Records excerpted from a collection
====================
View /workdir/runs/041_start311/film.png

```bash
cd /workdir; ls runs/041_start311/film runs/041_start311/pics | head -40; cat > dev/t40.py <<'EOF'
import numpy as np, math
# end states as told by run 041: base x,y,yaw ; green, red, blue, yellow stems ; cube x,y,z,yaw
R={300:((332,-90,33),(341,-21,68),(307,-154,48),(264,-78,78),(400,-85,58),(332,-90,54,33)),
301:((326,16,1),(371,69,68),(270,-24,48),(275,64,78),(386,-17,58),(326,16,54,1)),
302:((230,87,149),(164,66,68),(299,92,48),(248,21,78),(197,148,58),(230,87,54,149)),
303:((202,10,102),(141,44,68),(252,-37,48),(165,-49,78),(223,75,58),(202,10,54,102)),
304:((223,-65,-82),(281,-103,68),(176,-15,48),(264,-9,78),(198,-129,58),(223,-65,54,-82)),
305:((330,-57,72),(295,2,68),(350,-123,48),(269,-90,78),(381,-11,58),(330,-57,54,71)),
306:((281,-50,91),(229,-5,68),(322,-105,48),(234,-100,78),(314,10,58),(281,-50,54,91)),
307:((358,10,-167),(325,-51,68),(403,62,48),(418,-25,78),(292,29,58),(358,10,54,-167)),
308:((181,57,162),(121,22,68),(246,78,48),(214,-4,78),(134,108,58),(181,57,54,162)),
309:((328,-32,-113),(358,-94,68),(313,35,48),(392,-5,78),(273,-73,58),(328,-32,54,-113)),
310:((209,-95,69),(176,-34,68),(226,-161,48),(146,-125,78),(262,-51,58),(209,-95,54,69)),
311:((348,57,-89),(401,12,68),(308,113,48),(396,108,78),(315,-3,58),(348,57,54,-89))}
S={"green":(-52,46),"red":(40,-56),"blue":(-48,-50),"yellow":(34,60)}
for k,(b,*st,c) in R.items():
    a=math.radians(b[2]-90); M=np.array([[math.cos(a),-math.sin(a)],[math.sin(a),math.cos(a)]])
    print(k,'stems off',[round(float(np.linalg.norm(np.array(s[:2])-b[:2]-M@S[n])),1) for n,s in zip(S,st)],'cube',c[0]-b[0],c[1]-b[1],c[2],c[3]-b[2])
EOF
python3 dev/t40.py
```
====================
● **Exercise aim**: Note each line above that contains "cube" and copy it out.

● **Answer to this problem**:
# end states as told by run 041: base x,y,yaw ; green, red, blue, yellow stems ; cube x,y,z,yaw
    print(k,'stems off',[round(float(np.linalg.norm(np.array(s[:2])-b[:2]-M@S[n])),1) for n,s in zip(S,st)],'cube',c[0]-b[0],c[1]-b[1],c[2],c[3]-b[2])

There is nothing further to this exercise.